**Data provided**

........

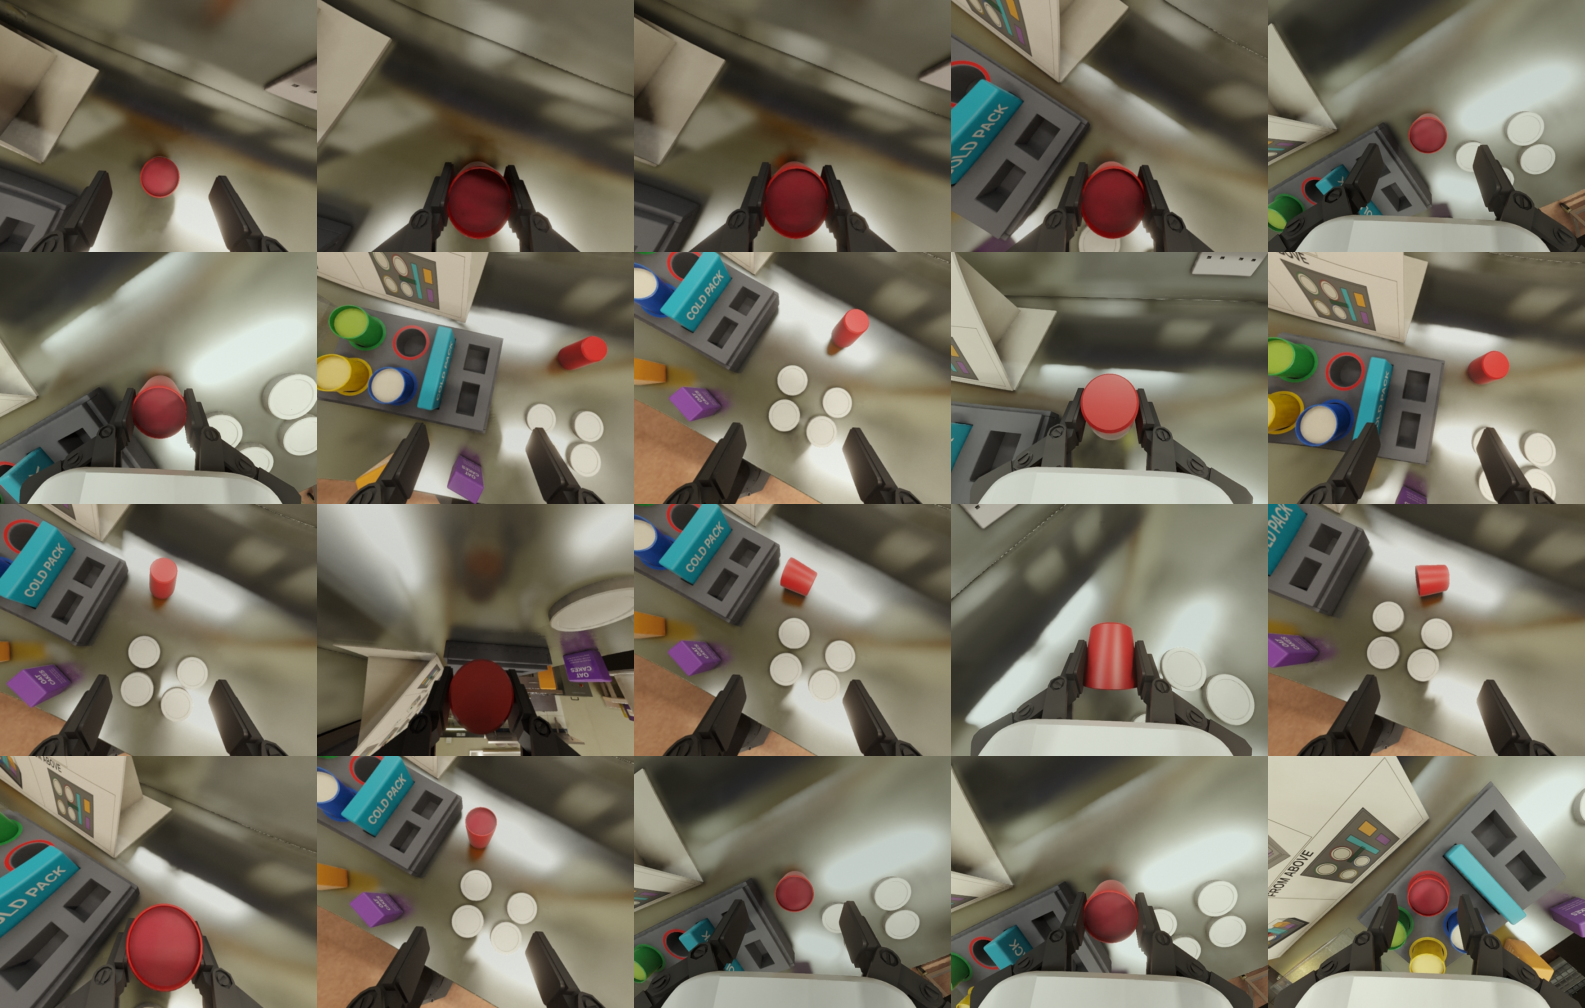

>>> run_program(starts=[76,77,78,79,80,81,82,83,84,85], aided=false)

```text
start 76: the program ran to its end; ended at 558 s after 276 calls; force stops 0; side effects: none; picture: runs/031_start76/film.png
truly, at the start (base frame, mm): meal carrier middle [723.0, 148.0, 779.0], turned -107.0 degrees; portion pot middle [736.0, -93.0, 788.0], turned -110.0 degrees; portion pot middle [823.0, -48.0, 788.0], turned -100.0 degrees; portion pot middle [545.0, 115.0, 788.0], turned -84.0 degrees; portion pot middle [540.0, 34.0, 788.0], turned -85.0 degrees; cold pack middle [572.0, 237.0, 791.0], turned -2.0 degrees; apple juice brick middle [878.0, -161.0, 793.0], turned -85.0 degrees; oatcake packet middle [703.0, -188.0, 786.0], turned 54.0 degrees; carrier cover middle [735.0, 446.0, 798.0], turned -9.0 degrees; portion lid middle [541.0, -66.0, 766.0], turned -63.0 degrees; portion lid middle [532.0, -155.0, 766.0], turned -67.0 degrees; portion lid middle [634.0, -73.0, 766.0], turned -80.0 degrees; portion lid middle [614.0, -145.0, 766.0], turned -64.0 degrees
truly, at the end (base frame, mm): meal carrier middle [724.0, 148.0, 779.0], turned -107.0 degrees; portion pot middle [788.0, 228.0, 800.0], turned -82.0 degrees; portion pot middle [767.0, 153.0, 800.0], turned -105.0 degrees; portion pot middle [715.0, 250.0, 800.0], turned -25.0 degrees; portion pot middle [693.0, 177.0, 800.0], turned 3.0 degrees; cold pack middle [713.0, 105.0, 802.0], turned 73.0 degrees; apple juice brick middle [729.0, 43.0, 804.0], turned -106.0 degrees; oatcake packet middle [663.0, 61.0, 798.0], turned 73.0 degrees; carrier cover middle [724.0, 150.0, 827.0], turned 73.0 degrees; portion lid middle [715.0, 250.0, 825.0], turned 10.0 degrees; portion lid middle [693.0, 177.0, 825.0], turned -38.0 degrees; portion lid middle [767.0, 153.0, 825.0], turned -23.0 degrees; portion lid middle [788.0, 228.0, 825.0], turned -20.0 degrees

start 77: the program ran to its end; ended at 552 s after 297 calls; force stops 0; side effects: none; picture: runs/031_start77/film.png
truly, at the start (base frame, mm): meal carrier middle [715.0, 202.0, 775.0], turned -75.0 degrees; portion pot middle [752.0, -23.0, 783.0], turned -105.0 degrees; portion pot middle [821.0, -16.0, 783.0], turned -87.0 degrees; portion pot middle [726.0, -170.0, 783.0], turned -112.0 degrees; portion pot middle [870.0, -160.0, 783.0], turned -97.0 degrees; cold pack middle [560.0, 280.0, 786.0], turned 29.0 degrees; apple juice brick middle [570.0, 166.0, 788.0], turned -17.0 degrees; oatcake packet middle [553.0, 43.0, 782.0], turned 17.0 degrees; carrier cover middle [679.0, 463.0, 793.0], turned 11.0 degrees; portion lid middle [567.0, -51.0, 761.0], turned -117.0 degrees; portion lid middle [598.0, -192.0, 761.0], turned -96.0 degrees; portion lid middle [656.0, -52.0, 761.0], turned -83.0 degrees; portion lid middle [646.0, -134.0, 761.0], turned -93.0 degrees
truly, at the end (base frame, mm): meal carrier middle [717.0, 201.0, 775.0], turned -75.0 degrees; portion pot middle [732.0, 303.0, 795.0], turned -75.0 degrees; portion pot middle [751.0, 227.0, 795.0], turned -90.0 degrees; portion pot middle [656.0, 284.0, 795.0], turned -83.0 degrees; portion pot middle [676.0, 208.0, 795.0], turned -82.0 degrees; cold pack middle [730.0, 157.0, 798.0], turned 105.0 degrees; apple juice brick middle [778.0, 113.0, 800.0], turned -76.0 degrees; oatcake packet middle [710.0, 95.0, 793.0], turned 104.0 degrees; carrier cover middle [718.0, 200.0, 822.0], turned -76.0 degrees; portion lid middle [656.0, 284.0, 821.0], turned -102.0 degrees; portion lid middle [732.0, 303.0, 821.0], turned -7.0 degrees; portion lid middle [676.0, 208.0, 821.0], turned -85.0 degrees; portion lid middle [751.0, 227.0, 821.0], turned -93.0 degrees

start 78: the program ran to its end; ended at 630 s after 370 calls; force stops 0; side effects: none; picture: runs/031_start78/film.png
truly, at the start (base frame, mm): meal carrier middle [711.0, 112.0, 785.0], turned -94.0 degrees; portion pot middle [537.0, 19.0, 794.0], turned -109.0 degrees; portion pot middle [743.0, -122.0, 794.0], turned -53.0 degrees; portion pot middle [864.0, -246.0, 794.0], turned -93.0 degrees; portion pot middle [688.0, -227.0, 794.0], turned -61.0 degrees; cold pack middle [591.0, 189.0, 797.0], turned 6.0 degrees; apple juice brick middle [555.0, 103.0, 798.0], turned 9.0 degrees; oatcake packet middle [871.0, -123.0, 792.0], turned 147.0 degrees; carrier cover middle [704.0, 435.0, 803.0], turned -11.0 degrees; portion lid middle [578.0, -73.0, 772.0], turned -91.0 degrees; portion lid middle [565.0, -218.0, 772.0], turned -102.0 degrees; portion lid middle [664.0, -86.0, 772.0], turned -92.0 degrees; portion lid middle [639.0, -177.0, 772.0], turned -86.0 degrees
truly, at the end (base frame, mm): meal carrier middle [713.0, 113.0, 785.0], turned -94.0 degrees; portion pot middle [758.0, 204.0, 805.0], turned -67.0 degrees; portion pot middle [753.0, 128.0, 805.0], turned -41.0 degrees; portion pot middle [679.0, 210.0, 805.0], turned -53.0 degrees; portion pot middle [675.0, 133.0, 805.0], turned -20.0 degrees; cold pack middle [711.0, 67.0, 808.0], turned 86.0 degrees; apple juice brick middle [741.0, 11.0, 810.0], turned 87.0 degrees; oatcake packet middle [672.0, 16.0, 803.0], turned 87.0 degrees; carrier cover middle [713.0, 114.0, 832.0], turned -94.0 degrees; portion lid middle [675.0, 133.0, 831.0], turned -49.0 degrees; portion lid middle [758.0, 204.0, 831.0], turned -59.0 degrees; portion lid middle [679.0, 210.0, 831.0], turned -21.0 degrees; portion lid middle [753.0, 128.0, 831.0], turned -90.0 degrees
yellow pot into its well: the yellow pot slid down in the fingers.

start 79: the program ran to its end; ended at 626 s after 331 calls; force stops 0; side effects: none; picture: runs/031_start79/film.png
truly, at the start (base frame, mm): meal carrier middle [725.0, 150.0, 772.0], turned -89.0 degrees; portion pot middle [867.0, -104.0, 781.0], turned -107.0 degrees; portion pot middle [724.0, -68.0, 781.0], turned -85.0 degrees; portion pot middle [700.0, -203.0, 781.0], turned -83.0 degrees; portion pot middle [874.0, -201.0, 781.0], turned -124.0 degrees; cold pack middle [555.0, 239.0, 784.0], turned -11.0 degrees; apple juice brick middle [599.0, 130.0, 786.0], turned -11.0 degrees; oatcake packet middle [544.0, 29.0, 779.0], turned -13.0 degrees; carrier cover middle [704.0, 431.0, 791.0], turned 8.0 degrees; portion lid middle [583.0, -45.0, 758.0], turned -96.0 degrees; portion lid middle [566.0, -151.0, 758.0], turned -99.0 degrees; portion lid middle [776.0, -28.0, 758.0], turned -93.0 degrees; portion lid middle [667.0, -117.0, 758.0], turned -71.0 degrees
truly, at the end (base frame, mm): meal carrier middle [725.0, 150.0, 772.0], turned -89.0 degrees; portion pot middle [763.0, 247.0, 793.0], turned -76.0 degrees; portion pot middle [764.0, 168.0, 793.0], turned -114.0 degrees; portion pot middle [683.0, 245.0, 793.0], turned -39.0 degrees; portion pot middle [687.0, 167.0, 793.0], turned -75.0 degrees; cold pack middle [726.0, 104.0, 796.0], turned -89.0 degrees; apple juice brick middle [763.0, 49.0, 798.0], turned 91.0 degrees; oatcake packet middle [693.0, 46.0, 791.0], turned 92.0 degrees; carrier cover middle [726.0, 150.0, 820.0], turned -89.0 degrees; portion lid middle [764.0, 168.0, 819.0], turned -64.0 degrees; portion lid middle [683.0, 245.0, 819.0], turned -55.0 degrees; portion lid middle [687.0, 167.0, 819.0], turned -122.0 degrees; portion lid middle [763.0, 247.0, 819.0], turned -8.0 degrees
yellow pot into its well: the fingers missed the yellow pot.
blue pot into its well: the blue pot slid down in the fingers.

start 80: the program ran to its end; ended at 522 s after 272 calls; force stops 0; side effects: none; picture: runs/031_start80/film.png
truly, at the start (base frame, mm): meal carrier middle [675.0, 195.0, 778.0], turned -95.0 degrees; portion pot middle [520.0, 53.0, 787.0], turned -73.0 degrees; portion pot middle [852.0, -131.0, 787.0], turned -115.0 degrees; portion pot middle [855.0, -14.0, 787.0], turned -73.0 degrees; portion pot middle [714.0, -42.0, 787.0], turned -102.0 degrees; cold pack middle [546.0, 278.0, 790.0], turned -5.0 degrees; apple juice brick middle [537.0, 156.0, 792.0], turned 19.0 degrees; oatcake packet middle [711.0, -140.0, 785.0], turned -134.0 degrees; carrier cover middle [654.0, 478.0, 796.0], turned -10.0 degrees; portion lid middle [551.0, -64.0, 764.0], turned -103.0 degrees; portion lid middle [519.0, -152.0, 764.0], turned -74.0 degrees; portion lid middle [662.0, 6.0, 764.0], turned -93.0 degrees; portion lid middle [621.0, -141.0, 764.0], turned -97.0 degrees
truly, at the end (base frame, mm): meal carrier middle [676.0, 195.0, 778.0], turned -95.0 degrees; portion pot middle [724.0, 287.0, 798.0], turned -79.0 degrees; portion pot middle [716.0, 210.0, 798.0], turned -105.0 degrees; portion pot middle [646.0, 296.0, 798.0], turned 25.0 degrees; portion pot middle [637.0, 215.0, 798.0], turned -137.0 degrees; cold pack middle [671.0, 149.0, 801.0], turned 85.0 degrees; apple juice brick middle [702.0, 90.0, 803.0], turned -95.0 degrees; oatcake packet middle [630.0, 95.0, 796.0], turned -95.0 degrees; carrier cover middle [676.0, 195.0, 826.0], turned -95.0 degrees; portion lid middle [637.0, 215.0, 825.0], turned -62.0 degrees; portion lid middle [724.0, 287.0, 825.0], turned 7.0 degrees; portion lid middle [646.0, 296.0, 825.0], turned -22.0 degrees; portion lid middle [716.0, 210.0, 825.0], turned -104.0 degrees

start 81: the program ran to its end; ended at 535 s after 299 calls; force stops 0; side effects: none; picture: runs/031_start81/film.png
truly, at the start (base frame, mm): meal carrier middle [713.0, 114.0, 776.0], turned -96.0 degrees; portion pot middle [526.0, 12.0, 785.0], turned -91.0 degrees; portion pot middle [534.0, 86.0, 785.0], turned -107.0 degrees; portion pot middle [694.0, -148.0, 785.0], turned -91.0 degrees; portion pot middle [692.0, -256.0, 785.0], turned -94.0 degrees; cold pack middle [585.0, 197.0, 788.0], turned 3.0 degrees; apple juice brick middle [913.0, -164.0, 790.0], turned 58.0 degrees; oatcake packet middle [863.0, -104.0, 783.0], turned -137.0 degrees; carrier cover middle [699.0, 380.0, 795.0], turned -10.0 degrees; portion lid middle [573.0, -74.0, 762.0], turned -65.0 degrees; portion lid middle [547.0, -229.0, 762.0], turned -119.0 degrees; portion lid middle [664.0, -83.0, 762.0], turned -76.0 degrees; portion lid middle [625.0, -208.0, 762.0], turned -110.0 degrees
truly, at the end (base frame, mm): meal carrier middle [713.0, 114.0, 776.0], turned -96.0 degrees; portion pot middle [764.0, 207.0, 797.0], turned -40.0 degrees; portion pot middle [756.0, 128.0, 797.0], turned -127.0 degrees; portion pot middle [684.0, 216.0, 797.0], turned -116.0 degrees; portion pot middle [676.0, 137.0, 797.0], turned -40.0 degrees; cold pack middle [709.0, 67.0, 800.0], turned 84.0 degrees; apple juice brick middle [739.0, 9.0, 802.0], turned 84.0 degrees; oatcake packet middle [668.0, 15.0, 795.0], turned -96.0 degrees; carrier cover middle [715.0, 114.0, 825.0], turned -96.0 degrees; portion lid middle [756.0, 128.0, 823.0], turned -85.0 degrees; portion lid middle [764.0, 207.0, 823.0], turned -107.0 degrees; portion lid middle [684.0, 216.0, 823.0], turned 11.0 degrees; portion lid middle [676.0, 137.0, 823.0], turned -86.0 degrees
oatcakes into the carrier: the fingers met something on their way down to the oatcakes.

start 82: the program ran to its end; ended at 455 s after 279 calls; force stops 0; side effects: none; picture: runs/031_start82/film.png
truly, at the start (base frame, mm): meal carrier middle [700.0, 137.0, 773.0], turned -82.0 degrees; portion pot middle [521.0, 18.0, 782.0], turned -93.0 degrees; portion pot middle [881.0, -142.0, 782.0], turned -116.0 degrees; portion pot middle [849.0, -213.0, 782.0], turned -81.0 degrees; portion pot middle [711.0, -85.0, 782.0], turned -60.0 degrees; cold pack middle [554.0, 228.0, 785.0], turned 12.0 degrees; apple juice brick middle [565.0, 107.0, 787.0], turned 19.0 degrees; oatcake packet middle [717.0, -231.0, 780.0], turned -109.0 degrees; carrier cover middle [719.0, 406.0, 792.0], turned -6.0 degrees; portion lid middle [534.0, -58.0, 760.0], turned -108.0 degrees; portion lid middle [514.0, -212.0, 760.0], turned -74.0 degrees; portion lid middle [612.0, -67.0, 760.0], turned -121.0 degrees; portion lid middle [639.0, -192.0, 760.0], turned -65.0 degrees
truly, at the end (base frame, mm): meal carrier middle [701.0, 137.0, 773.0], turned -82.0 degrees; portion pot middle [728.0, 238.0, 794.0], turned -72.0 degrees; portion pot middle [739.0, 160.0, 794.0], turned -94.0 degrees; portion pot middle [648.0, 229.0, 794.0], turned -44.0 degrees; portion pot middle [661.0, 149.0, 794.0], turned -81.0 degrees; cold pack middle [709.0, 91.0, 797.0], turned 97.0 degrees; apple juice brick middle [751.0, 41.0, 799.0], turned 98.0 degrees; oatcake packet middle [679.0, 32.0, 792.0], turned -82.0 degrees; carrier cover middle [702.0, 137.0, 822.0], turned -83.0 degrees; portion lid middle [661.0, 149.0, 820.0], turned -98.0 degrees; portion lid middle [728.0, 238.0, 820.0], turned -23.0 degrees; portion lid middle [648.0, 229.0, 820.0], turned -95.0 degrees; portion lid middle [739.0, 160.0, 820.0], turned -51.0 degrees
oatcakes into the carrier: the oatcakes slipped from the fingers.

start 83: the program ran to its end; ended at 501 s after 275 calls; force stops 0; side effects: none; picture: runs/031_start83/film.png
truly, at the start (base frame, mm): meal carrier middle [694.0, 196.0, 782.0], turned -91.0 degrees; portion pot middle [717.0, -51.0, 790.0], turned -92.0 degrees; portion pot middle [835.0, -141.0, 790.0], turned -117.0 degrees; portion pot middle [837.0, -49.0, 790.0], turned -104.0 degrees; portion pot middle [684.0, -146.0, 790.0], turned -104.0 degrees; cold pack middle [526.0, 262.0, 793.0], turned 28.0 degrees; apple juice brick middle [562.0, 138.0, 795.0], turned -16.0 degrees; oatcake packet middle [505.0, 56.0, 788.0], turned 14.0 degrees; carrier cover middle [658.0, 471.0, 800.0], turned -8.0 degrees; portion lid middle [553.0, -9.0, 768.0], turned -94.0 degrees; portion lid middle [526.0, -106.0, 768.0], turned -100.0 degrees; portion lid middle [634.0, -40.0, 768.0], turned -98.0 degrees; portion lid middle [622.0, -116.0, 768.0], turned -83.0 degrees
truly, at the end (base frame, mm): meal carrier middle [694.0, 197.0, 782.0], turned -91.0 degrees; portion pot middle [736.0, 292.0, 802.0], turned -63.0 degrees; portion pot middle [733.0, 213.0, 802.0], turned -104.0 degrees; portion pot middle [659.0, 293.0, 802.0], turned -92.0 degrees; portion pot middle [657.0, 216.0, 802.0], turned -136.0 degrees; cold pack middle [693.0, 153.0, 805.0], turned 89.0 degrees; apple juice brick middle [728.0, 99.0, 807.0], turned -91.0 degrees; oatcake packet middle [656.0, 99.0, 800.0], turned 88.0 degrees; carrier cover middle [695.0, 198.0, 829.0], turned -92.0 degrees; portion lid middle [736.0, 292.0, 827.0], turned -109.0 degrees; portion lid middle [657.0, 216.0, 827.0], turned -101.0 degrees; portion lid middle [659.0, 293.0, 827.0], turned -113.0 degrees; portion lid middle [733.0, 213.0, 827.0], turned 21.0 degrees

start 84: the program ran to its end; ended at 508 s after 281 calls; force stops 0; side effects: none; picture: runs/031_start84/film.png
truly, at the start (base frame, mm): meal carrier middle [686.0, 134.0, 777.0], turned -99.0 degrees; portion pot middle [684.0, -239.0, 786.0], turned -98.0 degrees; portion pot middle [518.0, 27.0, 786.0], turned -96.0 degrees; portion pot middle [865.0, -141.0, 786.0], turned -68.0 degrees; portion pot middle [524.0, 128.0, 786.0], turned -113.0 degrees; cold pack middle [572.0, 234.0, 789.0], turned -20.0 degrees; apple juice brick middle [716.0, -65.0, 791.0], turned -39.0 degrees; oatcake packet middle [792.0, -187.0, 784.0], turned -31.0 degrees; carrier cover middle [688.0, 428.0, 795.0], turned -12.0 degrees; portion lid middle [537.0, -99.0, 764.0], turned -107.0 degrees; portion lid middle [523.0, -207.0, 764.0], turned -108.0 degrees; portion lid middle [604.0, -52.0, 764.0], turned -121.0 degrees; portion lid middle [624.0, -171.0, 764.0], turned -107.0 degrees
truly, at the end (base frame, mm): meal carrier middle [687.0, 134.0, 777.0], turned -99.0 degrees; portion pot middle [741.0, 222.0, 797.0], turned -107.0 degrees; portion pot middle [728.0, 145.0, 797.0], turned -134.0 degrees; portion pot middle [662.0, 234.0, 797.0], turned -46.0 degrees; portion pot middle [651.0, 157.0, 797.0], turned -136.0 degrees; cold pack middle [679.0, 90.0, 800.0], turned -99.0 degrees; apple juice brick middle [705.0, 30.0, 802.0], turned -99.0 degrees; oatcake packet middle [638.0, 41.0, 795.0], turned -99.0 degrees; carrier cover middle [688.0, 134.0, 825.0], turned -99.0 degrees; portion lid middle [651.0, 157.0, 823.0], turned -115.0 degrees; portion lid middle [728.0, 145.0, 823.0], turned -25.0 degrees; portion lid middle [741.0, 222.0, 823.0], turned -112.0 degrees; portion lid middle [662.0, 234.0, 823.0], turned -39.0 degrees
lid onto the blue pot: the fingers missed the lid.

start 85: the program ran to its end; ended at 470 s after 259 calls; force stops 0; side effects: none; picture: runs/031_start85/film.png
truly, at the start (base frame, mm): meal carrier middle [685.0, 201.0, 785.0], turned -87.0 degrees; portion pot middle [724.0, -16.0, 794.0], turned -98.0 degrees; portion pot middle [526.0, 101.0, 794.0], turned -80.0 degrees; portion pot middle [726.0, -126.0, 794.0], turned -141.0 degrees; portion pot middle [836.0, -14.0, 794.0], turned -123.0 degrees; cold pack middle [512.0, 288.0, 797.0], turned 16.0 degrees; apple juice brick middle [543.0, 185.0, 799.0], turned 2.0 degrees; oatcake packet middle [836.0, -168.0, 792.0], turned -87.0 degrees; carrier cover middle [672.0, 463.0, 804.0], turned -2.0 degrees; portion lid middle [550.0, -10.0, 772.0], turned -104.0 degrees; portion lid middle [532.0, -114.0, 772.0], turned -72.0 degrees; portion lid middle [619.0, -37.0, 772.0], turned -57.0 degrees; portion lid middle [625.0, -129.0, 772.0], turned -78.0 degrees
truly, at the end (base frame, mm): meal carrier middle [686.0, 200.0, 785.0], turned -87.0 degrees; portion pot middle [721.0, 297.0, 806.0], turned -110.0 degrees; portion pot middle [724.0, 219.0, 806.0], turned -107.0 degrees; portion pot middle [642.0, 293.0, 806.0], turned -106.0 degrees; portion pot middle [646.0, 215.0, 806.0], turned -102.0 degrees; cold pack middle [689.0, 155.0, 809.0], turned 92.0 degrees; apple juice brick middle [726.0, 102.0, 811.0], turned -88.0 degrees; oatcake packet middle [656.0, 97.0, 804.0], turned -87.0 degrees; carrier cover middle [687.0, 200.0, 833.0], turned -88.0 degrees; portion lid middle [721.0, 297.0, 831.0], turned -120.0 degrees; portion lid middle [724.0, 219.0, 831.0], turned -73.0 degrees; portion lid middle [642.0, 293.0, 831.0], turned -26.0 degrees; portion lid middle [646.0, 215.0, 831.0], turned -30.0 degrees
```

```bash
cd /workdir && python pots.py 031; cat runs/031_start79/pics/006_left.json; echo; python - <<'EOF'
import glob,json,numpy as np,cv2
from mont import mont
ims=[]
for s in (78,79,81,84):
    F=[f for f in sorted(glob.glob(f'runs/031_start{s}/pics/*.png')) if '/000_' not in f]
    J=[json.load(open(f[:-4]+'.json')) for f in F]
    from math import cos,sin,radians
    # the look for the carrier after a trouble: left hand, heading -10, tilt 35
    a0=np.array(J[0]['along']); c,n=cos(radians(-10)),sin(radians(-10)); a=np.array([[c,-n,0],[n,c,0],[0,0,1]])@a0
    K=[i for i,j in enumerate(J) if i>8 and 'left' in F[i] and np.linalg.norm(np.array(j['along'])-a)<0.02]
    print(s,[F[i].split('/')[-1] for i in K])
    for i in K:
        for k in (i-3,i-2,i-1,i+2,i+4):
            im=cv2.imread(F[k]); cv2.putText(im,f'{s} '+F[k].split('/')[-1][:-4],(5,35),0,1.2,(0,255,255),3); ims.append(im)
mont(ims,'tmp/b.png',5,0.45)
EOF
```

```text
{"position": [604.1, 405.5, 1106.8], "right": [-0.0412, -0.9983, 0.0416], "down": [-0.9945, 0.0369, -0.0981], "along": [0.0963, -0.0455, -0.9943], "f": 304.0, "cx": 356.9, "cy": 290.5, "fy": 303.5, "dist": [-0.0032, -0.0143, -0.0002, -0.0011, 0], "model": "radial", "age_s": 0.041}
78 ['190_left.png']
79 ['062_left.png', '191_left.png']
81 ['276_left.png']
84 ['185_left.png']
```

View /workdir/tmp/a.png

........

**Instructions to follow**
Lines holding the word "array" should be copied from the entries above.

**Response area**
    a0=np.array(J[0]['along']); c,n=cos(radians(-10)),sin(radians(-10)); a=np.array([[c,-n,0],[n,c,0],[0,0,1]])@a0
    K=[i for i,j in enumerate(J) if i>8 and 'left' in F[i] and np.linalg.norm(np.array(j['along'])-a)<0.02]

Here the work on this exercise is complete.